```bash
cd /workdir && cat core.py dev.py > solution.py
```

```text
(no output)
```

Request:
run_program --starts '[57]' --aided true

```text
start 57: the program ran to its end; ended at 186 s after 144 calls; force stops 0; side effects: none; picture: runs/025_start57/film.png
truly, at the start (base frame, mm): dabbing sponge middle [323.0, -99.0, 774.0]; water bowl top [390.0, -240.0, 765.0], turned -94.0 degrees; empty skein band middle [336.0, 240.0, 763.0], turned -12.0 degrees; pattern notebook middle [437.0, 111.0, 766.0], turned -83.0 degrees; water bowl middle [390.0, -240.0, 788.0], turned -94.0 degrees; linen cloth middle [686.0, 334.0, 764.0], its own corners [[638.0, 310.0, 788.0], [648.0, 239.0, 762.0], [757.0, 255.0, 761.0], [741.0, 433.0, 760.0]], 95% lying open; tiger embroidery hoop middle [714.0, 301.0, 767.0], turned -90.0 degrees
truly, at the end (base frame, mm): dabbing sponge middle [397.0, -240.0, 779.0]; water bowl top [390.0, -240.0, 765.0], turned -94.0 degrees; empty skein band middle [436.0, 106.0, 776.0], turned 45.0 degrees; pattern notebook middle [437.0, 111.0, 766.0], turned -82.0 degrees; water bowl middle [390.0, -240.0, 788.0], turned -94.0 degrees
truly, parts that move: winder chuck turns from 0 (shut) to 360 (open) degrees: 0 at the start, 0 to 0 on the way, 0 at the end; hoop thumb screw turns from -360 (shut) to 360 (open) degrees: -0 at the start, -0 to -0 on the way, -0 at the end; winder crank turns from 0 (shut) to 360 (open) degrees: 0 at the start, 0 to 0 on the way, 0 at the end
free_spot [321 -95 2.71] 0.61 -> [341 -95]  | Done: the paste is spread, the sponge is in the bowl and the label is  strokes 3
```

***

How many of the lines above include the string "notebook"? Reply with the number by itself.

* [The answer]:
2